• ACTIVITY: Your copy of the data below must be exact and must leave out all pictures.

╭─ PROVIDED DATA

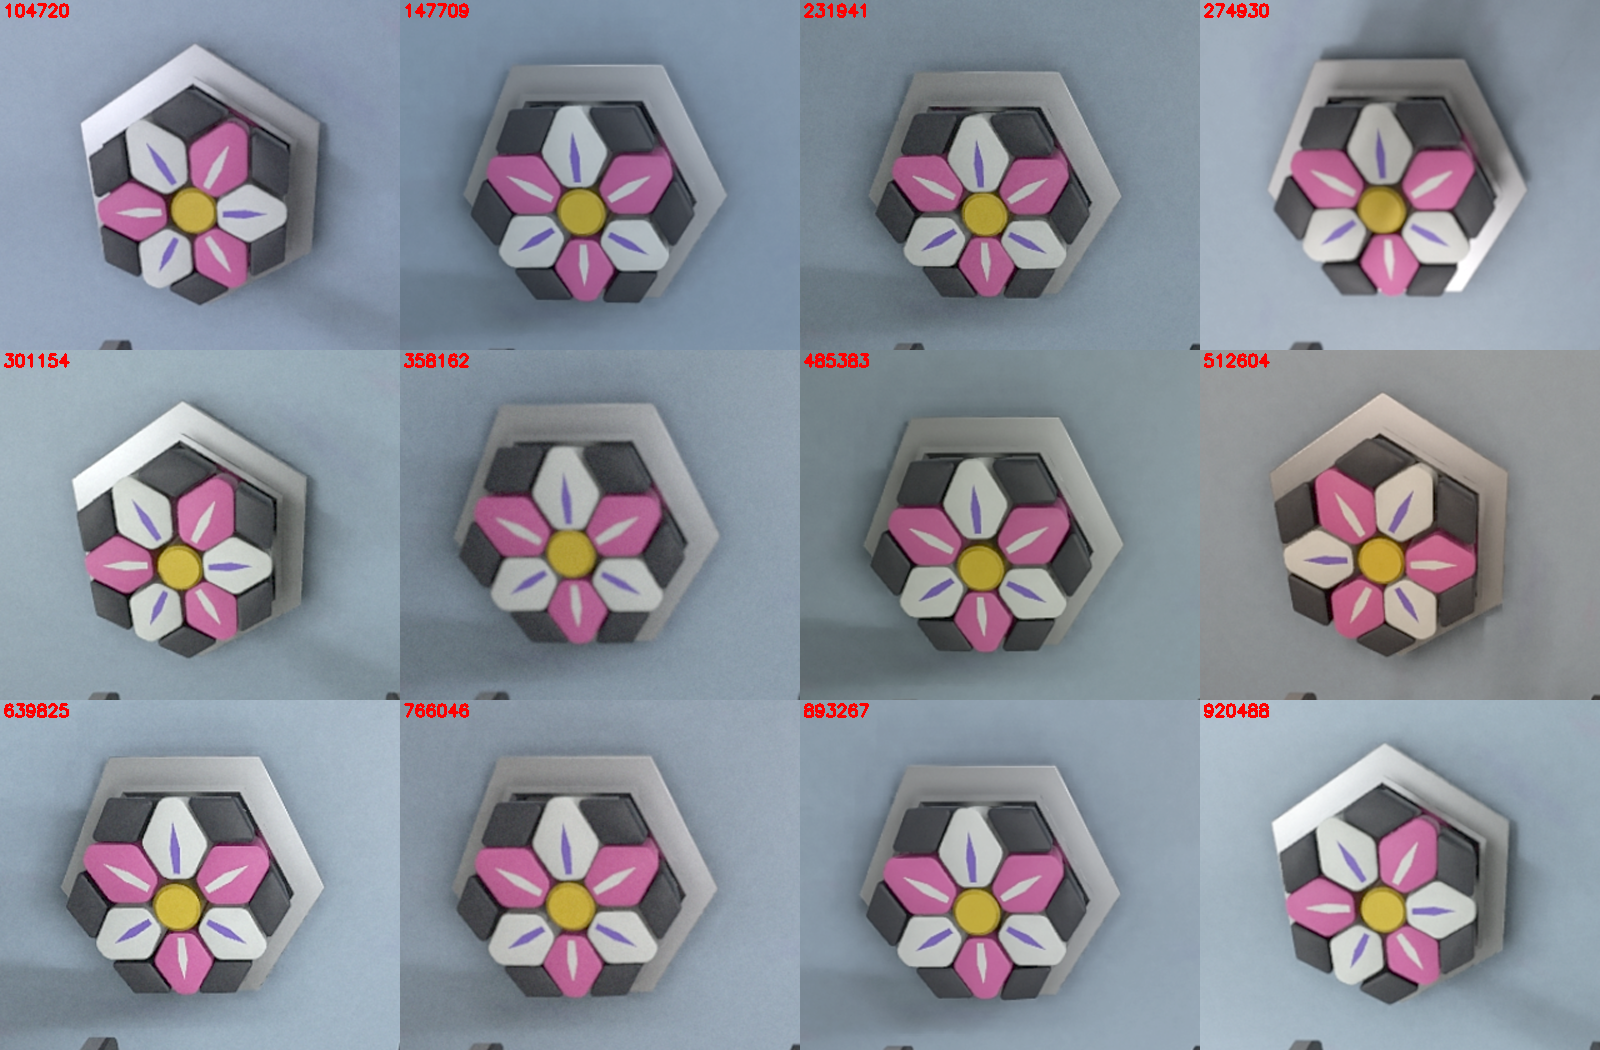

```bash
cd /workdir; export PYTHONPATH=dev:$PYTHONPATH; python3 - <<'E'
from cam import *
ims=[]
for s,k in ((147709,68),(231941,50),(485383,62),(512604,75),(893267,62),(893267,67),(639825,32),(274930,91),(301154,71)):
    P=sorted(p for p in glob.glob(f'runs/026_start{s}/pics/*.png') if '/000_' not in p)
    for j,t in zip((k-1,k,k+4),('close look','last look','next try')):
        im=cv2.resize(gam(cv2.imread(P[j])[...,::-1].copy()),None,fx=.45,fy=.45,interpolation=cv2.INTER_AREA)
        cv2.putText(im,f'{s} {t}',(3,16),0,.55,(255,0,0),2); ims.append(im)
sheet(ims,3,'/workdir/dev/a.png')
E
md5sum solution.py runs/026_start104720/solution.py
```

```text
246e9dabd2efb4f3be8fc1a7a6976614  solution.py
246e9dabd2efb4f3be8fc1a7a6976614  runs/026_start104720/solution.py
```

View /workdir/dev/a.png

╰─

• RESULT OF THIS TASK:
```bash
cd /workdir; export PYTHONPATH=dev:$PYTHONPATH; python3 - <<'E'
from cam import *
ims=[]
for s,k in ((147709,68),(231941,50),(485383,62),(512604,75),(893267,62),(893267,67),(639825,32),(274930,91),(301154,71)):
    P=sorted(p for p in glob.glob(f'runs/026_start{s}/pics/*.png') if '/000_' not in p)
    for j,t in zip((k-1,k,k+4),('close look','last look','next try')):
        im=cv2.resize(gam(cv2.imread(P[j])[...,::-1].copy()),None,fx=.45,fy=.45,interpolation=cv2.INTER_AREA)
        cv2.putText(im,f'{s} {t}',(3,16),0,.55,(255,0,0),2); ims.append(im)
sheet(ims,3,'/workdir/dev/a.png')
E
md5sum solution.py runs/026_start104720/solution.py
```

```text
246e9dabd2efb4f3be8fc1a7a6976614  solution.py
246e9dabd2efb4f3be8fc1a7a6976614  runs/026_start104720/solution.py
```

View /workdir/dev/a.png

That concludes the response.